Если есть музыка будущего, то можно сказать о языке Карамзина, что это музыка минувшего. Между тем этот язык не устарел, как не устарела музыка Моцарта. Могли оказаться изменения, то к лучшему, то к худшему; но диапазон все-таки остается верным и образцовым. При начале литературного поприща Карамзина обвиняли его в галлицизмах. Мы давно где-то сказали, что критики его ошибались. Галлицизмы его были необходимые европеизмы. Никакой язык, никакая литература совершенно избегнуть их не могут. Есть денежные знаки, которые везде пользуются свободным обращением: червонец везде червонец. Так бывает и с иными словами и оборотами. Есть лингвистические завоевания, которые нужны, а потому и законны. Но есть лингвистические переряжения, пестрые заплатки, которые вшиваются в народное платье. Эти смешны и только портят основную ткань.
Чтобы показать то, что мы разумеем под слогом и под искусством писать, выберем из многих мест одно, например, следующее:
«Геройская ревность к добру соединялась в Екатерине с редким проницанием, которое представляло ей всякое дело, всякое начинание в самых дальнейших следствиях, и потому ее воля и решение были всегда непоколебимы. Она знала Россию, как только одни чрезвычайные умы могут знать государство и народы; знала даже меру своим благодеяниям; ибо самое добро в философическом смысле может быть вредно в политике, как скоро оно несоразмерно с гражданским состоянием народа. Истина печальная, но опытом доказанная! Так, самое пламенное желание осчастливить народ может родить бедствия, если оно не следует правилам осторожного благоразумия сограждан! Я напомню вам монарха, ревностного к общему благу, деятельного, неутомимого, который пылал страстию человеколюбия, хотел уничтожить вдруг все злоупотребления, сделать вдруг все добро, но который ни в чем не имел успеха и при конце жизни своей видел с горестью, что он государство свое не приблизил к цели политического совершенства, а удалил от нее: ибо преемнику для восстановления порядка надлежало все новости его уничтожить. Вы уже мысленно наименовали Иосифа – сего несчастного государя, достойного, по его благим намерениям, лучшей доли! Он служит тению, от которой мудрость Екатерины тем лучезарнее сияет. Он был несчастлив во всех предприятиях – она во всем счастлива; он с каждым шагом вперед отступал назад – она беспрерывными шагами шла к своему великому предмету, писала уставы на мраморе неизгладимыми буквами, творила вовремя и потому для вечности и потому никогда дел своих не переделывала».

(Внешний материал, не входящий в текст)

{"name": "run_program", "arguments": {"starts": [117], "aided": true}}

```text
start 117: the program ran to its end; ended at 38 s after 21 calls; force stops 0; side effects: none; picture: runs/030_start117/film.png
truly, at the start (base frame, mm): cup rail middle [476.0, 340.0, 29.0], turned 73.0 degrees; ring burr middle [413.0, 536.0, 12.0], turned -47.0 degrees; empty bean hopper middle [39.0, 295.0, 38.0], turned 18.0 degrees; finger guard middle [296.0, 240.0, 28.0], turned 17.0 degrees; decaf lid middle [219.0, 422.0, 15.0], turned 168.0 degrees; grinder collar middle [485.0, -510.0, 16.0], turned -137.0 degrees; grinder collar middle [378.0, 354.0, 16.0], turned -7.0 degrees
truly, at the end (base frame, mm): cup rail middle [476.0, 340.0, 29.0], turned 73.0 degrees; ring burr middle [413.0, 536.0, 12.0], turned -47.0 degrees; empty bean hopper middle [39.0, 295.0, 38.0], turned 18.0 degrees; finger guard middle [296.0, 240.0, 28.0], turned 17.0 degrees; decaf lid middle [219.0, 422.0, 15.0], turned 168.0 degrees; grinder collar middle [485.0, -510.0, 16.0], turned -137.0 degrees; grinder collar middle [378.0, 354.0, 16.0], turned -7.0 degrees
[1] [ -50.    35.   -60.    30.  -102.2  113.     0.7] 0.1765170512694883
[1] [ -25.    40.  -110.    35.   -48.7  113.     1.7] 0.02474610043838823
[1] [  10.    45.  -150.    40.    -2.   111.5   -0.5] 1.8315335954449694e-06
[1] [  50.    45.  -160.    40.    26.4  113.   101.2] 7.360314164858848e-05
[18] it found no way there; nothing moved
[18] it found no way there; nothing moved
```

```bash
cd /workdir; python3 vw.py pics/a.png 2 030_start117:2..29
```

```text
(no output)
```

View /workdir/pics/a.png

Здесь нельзя ни единого слова ни прибавить, ни убавить, ни переставить; но и еще пример:
«Европа удивлялась счастию Екатерины. Европа справедлива, ибо мудрость есть редкое счастие; но кто думает, что темный, неизъяснимый случай решит судьбу государств, а не разумная или безрассудная система правления, тот по крайней мере не должен писать истории народов. Нет, нет! феномен монархини, которой все войны были завоеваниями и все уставы счастием империи, изъясняется только соединением великих свойств ума и души».
Все это так просто и ясно сказано, что читатель, не посвященный в таинства искусства, может подумать, что и каждый сумел бы так изъясниться; но дело в том, что кроме здравой мысли здесь есть еще и здравое выражение, плод многих и обдуманных изучений языка и свойства его.
При всей изящности языка и самого изложения должны, разумеется, встретиться в похвальном слове прикрасы чеканки, некоторые, так сказать, литературные чинквеченто, ныне для нас странные и обветшалые.
Например: «Чтобы утвердить славу мужественного, смелого, грозного Петра, должна через сорок лет после его царствовать Екатерина; чтобы предуготовить славу кроткой, человеколюбивой, просвещенной Екатерины, долженствовал царствовать Петр; так сильные порывы благодетельного ветра волнуют весеннюю атмосферу, чтобы рассеять хладные остатки зимних паров и приготовить натуру к теплому влиянию зефиров!»
Мы теперь готовы открещиваться от этого зефира, от этого языческого наваждения. Но в то время зефиры со всей братьею, со всеми сестрами своими были добрыми домовыми литературы; и писатели, и читатели дружелюбно уживались с ними. Укорять Карамзина, что и он знался с ними и говорил, например, в другом месте: «Земледельцы, сельскою добродетелию от кнута на ступени Фемидина храма возведенные» и проч.; укорять его в сих баснословных приемах то же, что сказать: Карамзин, говорят, был пригож в своей молодости, но жаль, что он имел несчастную привычку пудрить волоса свои. А между тем все пудрились.